CLXXXIII.

Jungfer-Gesänge, wie solche von Jahren zu Jahren von denen gerne Männer-haben-wollenden Jungfern gesungen werden. Nach eigenem Geständniss

einer 50-jährigen Jungfer.


[Cupido bleibe mir vom Leibe etc.]

Nach voriger Melodie.


EIn Mägdgen kaum von vierzehn Jahren

Ficht schon die Männer Sehnsucht an;

Drum wünscht sie täglich sich zu paaren,

Und singt: »Ach gebt mir einen Mann,

Der mir fein sanfft das Leibgen drücke,

Denn meine Jungferschafft ist pflücke!«[252]


Sind sechzehn Jahre erst vergangen,

So brennt das Mägdgen lichterloh,

Und singt vor brennendem Verlangen:

(Ihr lieben Jungfern ists nicht so?)

»Will noch kein Mann mir Löschung gönnen?

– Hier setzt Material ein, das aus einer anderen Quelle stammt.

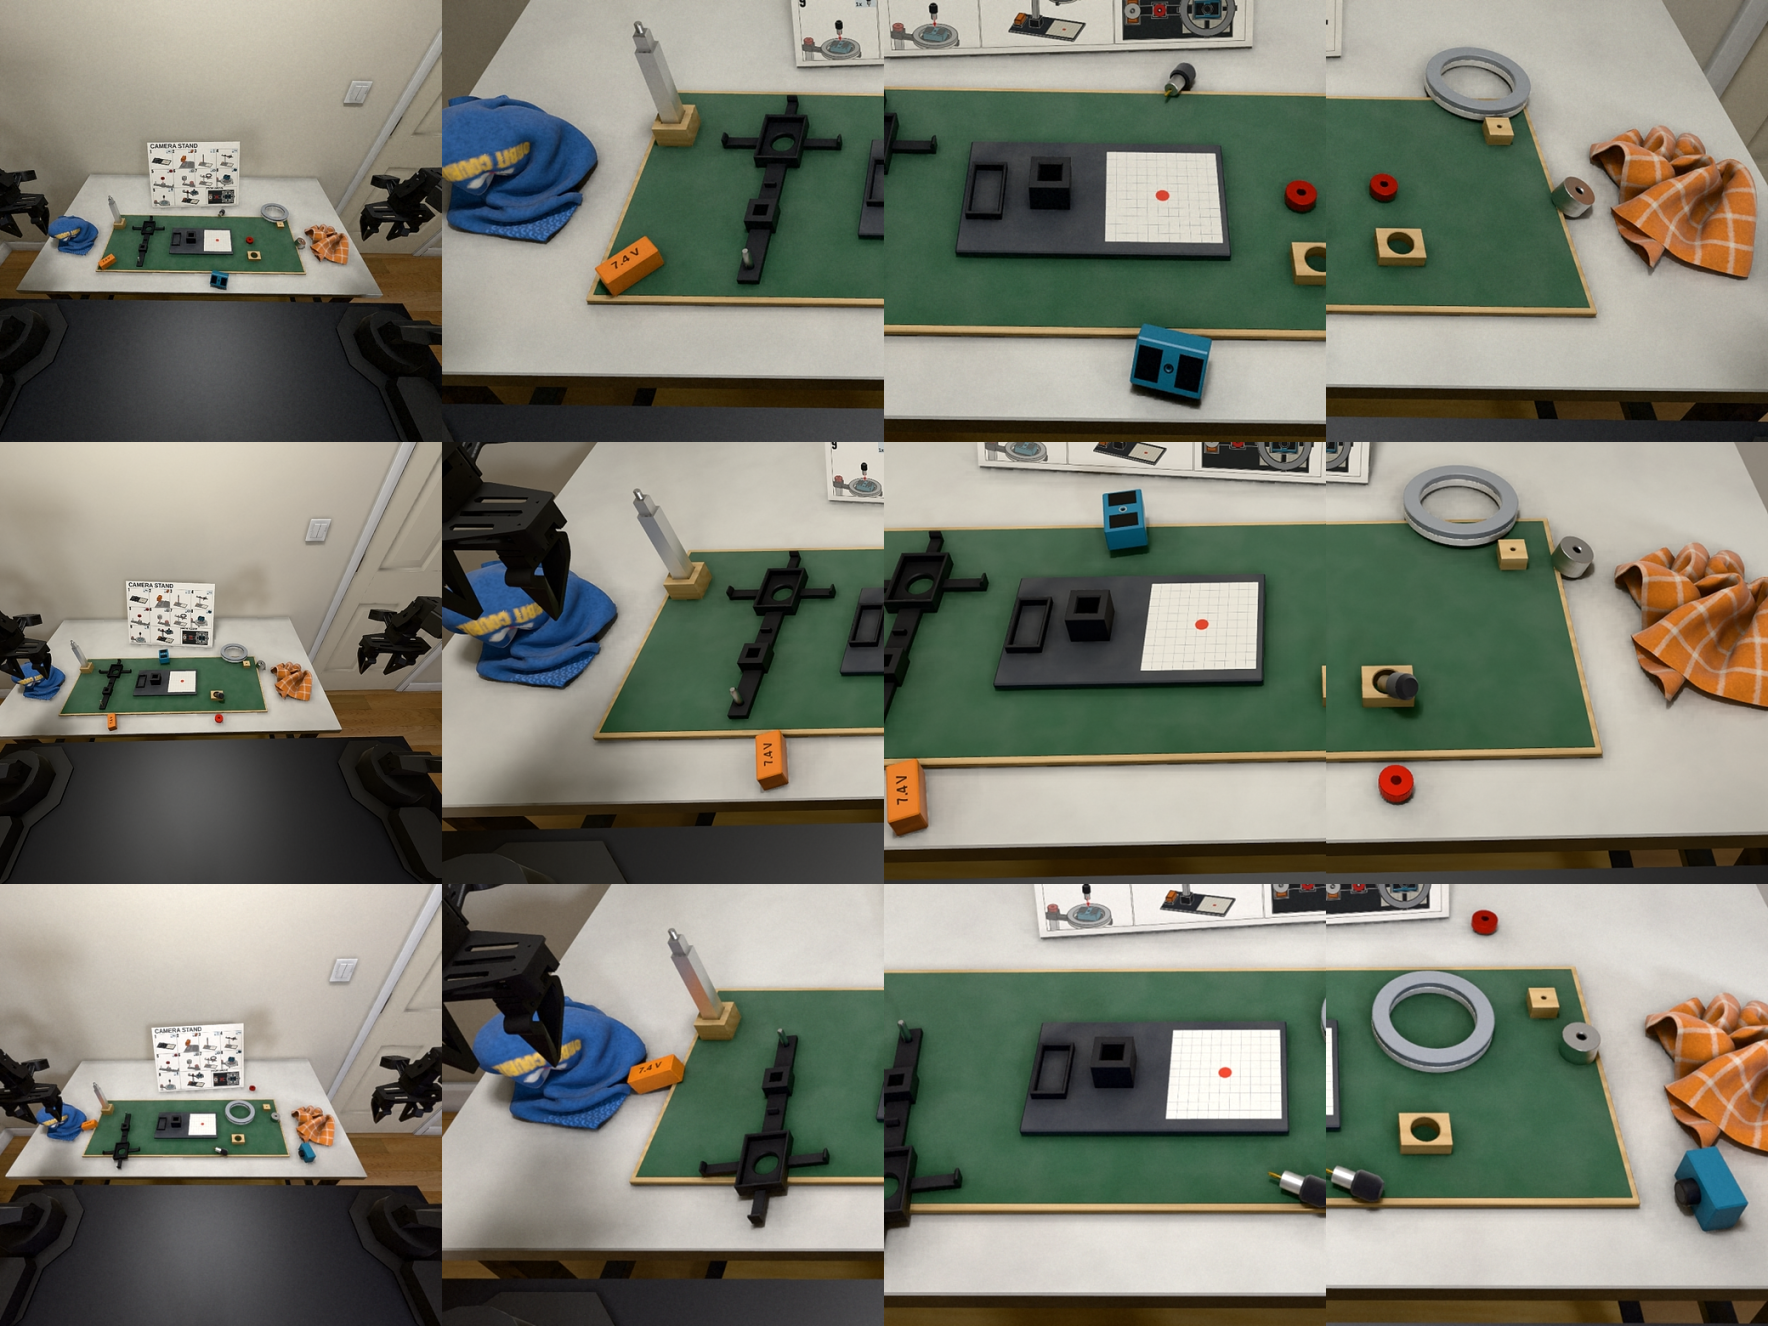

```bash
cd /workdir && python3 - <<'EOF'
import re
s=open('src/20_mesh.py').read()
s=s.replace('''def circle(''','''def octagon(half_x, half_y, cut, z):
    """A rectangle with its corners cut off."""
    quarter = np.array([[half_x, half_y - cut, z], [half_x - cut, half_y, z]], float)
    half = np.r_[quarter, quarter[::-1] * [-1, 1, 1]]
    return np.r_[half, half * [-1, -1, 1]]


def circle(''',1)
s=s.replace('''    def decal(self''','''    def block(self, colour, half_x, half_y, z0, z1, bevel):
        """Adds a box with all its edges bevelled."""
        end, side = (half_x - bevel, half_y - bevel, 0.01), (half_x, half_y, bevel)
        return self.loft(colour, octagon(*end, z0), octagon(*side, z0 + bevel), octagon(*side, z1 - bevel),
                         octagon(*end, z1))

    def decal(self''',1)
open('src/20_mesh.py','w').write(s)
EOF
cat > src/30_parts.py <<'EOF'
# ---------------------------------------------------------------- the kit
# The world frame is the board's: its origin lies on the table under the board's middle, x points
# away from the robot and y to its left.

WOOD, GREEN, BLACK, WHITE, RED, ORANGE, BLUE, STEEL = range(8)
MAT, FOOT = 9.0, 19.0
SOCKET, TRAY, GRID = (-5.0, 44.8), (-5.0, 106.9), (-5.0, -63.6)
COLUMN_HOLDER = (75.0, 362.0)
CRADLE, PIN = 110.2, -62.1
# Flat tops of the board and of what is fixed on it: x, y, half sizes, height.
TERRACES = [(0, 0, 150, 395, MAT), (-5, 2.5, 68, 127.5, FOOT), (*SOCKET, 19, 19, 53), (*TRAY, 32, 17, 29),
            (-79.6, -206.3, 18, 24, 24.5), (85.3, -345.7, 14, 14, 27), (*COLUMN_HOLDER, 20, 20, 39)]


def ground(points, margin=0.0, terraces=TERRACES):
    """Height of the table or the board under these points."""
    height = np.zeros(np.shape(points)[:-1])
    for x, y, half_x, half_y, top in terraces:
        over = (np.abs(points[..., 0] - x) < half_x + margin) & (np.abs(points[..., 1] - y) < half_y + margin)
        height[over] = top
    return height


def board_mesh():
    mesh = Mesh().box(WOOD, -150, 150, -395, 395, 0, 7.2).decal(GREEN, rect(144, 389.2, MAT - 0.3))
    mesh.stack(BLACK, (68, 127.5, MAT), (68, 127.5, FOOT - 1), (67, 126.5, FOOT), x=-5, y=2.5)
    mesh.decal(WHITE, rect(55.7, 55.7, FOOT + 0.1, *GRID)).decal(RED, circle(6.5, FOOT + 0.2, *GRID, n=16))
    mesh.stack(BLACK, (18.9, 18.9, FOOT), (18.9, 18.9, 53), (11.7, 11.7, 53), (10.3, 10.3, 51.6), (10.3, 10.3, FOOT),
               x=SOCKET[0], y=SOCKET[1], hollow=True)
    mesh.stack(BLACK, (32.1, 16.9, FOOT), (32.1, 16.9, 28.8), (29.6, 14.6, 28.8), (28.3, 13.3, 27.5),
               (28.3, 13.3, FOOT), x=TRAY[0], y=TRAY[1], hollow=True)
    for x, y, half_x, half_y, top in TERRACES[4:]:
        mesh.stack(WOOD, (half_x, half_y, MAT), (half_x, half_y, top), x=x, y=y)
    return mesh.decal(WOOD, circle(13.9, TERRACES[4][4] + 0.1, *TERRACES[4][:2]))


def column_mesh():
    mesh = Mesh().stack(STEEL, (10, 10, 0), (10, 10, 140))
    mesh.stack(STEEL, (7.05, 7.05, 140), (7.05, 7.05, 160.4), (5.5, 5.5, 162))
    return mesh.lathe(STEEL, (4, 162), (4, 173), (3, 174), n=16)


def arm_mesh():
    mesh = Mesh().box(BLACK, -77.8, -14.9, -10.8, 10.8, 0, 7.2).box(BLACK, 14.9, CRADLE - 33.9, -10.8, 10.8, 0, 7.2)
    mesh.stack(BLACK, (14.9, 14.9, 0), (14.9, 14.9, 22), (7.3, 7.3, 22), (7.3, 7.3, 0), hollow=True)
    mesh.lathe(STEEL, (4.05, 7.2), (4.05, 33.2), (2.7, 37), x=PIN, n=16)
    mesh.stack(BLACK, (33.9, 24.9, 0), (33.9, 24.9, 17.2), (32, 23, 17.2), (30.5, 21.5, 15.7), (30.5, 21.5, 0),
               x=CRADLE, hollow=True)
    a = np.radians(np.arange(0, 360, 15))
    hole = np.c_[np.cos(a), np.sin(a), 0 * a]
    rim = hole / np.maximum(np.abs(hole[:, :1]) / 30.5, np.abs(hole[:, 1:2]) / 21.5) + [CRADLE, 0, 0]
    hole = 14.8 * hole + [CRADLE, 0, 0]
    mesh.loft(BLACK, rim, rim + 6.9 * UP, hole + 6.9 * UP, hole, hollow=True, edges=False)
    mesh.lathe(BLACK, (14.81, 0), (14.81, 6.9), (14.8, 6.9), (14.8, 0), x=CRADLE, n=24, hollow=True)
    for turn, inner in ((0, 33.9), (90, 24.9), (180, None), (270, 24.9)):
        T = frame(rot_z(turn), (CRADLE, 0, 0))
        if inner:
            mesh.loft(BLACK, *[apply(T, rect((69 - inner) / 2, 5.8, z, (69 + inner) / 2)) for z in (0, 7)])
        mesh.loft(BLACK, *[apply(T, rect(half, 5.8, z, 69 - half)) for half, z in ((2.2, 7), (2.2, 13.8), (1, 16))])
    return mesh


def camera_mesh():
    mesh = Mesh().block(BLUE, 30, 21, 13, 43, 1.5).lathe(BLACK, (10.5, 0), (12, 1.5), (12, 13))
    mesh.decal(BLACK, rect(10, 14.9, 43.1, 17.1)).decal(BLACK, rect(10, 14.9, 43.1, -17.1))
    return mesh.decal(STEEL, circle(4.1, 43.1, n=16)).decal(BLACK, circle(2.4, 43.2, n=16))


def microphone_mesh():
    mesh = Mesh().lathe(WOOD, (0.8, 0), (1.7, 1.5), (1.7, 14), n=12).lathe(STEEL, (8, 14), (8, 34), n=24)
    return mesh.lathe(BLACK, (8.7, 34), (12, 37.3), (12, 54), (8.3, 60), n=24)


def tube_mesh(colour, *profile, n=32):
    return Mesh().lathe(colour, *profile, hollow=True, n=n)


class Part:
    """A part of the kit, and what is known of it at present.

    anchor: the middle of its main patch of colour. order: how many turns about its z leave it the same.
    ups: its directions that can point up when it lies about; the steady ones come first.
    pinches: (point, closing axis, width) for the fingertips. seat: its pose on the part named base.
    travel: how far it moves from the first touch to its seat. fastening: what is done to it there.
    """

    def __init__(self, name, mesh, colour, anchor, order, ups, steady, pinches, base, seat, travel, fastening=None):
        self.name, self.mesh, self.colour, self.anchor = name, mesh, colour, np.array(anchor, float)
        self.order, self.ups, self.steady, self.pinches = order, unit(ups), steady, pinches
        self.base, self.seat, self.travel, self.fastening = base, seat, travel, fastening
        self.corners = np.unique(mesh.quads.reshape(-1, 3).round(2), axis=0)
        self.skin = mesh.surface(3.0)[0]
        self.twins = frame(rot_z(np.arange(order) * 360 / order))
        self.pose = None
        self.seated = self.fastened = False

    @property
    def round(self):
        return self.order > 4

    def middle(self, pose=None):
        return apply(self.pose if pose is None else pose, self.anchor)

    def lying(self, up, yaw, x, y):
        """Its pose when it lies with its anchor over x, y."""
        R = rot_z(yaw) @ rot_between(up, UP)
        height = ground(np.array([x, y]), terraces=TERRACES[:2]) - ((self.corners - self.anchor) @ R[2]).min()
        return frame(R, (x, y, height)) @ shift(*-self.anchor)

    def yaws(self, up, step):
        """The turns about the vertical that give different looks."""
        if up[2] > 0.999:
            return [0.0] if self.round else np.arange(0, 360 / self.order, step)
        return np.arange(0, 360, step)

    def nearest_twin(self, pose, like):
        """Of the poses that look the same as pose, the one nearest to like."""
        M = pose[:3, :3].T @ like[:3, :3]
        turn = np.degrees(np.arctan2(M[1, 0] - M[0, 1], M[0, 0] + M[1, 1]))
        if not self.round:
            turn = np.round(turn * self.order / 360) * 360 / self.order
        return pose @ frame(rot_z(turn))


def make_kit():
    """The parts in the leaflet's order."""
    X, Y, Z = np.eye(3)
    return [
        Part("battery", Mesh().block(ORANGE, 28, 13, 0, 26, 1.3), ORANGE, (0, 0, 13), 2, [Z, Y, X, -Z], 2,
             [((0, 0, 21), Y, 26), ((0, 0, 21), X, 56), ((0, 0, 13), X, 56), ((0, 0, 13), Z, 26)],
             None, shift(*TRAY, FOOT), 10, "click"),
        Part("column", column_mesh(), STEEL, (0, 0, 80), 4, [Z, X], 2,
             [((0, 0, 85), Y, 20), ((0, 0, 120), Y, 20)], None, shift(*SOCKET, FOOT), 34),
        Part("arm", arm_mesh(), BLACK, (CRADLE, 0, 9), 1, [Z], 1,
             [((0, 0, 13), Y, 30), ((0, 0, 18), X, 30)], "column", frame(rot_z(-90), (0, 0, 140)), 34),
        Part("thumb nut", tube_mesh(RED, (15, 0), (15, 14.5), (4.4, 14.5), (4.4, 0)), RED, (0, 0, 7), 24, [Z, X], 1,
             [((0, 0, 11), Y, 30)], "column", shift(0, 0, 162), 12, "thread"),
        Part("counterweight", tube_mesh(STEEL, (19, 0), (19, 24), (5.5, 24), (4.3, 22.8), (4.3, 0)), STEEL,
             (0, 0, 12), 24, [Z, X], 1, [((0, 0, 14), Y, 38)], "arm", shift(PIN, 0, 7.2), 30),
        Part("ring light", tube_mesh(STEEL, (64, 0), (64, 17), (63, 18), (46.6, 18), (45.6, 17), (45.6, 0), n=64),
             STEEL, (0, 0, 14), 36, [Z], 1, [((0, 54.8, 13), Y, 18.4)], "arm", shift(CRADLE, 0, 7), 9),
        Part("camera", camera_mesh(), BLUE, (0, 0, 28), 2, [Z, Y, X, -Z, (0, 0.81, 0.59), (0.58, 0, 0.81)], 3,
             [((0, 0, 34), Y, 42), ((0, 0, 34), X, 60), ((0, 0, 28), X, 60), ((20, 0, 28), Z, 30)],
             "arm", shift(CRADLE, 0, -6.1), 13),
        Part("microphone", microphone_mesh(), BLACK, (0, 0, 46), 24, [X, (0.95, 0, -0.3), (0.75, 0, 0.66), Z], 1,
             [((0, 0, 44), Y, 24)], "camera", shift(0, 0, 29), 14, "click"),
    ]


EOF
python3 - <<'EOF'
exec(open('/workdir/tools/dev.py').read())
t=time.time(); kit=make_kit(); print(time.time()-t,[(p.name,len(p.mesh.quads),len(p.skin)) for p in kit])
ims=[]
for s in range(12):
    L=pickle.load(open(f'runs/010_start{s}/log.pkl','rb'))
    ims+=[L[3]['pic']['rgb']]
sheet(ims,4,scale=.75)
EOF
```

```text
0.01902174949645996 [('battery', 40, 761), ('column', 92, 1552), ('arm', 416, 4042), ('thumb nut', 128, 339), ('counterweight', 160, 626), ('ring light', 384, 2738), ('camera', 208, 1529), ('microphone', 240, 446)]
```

Ach soll ich armes Ding verbrennen!«


Sind zwantzig Jahre ran gekommen

So seufftzt das Mägdgen Tag und Nacht,

Bis ihr die Jungferschafft benommen,

Die ihr die Nächte schlaflos macht.

Sie singt: »Ach komm ein Mann noch heute!

Sonst geh ich selber auf die Freyte.«


Kömmts dreyß'gste Jahr schon angetreten,

So fleht sie den Sanct Andräs an,

Den sie pflegt kniend anzubeten,

Und singt: »Ach gieb mir einen Mann,

Den ich im Bette kan umarmen;

Sanct Andräs, laß dichs doch erbarmen!«


Hat sie nun viertzig Jahr getragen

Das Centner-schwere Jungfer-Joch,

Wird sie die Manns-Noth doch noch plagen;

Warum? der Kützel sticht sie noch;[253]

Drum singt sie: »Will kein Mann mich puntzeln?

Die Jungferschafft bekömmt schon Runtzeln.«


Sind aber funfftzig Jahr verflossen,

Wird die verschrumpffte Jungferschafft

Mit Thränen-Wasser nun begossen;

Doch singt sie noch aus Leibes-Krafft:

»Ach komm ein Mann! ach komm behende!

Wo nicht; so komm mein Lebensende. «

Quelle:
Poetische Grillen bey Müßigen Stunden von Le Pansiv, Erfurt 1729, S. 106-107,252-254.